Find constants a and b in the equation f(x)= ax^b/(ln(x)) such that f(1/3)= 1 and the function has a local minimum at x= 1/3
To find constants a and b in the equation f(x) = ax^b / (ln(x)) such that f(1/3) = 1 and the function has a local minimum at x = 1/3, we need to use two conditions: f(1/3) = 1 and the derivative of f(x) at x = 1/3 is equal to 0.
First, let's find f(1/3) = 1 by plugging in x = 1/3 in the equation:
f(1/3) = a * (1/3)^b / ln(1/3) = 1
Now, let's find the derivative of f(x) with respect to x:
f'(x) = d/dx [ ax^b / ln(x) ]
To do this, we will use the quotient rule.
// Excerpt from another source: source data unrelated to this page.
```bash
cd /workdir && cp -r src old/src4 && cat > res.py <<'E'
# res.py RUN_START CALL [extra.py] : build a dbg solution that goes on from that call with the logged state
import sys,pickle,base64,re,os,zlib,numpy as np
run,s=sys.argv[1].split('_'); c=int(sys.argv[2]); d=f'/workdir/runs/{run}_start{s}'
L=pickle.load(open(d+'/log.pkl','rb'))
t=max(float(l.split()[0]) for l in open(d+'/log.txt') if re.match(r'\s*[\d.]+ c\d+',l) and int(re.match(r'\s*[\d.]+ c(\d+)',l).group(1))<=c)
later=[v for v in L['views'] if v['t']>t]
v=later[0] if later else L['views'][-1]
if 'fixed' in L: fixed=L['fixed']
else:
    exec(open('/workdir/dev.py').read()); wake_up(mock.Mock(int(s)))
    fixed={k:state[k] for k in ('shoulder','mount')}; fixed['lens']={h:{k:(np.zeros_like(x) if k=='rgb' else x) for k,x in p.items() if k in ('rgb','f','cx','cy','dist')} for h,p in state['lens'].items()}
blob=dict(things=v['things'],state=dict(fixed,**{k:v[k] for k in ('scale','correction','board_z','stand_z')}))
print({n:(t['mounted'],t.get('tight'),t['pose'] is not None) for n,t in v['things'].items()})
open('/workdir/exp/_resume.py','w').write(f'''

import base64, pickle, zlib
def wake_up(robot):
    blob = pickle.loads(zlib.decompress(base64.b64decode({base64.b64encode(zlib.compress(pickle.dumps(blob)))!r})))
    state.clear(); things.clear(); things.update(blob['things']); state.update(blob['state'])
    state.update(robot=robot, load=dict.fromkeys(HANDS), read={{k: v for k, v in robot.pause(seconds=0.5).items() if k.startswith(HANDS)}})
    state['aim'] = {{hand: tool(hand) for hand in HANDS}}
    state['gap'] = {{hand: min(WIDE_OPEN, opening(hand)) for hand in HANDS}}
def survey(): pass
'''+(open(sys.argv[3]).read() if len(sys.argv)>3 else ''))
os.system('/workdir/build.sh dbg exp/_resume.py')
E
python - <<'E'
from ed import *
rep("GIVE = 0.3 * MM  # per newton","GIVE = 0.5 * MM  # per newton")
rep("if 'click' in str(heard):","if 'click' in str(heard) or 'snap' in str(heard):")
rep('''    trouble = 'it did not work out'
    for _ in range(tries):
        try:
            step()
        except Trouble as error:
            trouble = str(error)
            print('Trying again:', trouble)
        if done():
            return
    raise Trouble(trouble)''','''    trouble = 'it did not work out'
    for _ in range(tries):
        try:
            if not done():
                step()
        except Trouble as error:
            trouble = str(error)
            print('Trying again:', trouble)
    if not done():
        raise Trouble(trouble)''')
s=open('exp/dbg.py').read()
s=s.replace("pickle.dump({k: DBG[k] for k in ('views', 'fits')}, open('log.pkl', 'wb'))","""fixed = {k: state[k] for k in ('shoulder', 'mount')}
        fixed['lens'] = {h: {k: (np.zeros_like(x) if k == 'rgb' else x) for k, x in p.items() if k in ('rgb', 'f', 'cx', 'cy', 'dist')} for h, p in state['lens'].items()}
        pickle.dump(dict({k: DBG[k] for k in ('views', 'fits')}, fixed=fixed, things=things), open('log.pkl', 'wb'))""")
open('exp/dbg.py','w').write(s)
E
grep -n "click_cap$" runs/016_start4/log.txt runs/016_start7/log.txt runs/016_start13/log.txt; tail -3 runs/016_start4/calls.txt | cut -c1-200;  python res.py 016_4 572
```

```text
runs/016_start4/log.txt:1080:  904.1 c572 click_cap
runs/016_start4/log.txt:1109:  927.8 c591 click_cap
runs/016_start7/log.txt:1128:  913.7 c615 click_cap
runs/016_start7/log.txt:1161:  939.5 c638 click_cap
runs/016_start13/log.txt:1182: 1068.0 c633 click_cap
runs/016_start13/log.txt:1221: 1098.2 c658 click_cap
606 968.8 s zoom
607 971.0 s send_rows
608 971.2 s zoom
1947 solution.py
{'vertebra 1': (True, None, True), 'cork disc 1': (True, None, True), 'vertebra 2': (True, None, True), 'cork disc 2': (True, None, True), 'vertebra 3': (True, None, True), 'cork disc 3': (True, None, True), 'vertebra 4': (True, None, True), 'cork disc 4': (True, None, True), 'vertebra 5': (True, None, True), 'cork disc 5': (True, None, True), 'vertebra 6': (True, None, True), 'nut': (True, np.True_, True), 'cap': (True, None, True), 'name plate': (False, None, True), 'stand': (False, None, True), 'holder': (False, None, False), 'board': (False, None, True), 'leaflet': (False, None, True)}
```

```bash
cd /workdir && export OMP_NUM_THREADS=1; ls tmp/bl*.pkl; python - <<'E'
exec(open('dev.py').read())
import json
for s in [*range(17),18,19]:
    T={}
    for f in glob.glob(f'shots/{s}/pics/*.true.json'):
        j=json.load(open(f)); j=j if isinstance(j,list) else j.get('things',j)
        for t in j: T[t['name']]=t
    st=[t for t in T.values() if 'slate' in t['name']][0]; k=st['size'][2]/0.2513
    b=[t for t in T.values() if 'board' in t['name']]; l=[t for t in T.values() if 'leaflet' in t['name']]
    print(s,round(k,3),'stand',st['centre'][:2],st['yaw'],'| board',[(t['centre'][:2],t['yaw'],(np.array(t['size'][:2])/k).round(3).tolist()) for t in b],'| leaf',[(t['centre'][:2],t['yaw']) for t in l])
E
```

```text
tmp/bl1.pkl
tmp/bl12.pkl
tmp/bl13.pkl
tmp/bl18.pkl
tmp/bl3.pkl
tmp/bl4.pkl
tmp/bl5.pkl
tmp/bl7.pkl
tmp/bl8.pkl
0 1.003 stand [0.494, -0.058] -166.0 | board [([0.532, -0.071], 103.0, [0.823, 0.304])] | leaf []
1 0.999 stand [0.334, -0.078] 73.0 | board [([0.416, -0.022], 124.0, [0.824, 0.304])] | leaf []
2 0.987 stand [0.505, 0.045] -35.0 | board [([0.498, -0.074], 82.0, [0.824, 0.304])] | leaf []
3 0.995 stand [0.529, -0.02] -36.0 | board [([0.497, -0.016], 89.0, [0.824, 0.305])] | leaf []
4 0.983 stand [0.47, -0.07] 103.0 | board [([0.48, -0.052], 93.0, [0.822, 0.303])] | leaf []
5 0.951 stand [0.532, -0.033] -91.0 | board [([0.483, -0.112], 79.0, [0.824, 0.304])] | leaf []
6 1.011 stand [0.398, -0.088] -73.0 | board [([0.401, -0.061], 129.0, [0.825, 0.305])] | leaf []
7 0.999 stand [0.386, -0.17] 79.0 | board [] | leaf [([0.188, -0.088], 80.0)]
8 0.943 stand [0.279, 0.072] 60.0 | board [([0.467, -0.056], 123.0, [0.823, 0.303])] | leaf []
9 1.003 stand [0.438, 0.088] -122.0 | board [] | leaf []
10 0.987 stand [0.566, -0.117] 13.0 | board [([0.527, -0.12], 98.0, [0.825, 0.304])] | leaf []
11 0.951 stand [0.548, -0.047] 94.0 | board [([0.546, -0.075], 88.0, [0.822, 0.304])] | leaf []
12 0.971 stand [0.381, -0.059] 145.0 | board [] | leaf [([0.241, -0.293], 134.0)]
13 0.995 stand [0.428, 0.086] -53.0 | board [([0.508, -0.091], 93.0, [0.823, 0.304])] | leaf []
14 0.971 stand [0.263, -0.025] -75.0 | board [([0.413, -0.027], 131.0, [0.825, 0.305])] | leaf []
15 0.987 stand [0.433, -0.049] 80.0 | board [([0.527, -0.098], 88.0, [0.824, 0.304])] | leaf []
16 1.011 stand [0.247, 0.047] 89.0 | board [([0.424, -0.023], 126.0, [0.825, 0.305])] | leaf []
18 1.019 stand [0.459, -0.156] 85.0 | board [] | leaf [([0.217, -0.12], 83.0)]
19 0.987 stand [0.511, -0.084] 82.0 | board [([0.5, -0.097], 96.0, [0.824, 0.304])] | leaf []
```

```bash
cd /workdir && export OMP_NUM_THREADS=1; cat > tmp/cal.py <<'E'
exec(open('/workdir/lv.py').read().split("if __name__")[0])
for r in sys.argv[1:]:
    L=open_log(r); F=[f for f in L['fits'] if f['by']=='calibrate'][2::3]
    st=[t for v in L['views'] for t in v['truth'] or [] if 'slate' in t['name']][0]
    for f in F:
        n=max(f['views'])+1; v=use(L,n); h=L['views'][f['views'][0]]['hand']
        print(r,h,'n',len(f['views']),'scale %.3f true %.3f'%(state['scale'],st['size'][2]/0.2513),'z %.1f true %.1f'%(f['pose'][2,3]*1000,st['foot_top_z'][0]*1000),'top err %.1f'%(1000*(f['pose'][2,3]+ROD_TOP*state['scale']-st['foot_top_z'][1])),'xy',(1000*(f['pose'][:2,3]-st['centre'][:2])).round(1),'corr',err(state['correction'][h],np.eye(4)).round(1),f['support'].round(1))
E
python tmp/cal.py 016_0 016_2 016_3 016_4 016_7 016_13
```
Using the quotient rule, the derivative of f(x) is:
f'(x) = [b * ax^(b-1) * ln(x) - ax^b * (1/x)] / (ln(x))^2
Now, let's calculate f'(1/3) and set it equal to 0 since we want a local minimum at x = 1/3:
f'(1/3) = [b * a * (1/3)^(b-1) * ln(1/3) - a * (1/3)^b * (1/(1/3))] / (ln(1/3))^2
Setting f'(1/3) = 0, we have:
[b * a * (1/3)^(b-1) * ln(1/3) - 3a * (1/3)^b] / (ln(1/3))^2 = 0
Now, we have two equations:
1) a * (1/3)^b / ln(1/3) = 1
2) [b * a * (1/3)^(b-1) * ln(1/3) - 3a * (1/3)^b] / (ln(1/3))^2 = 0
From equation 1, we can simplify it to:
a / ln(1/3) = 3^b
Substituting this into equation 2, we have:
[b * 3^b - 3a] / (ln(1/3))^2 = 0
At this point, we have a system of equations:
a / ln(1/3) = 3^b
[b * 3^b - 3a] / (ln(1/3))^2 = 0
By solving this system of equations, we can find the values of a and b that satisfy the given conditions. However, finding the exact values of a and b requires further calculations and might involve numerical methods like Newton's method or using a computer algebra system.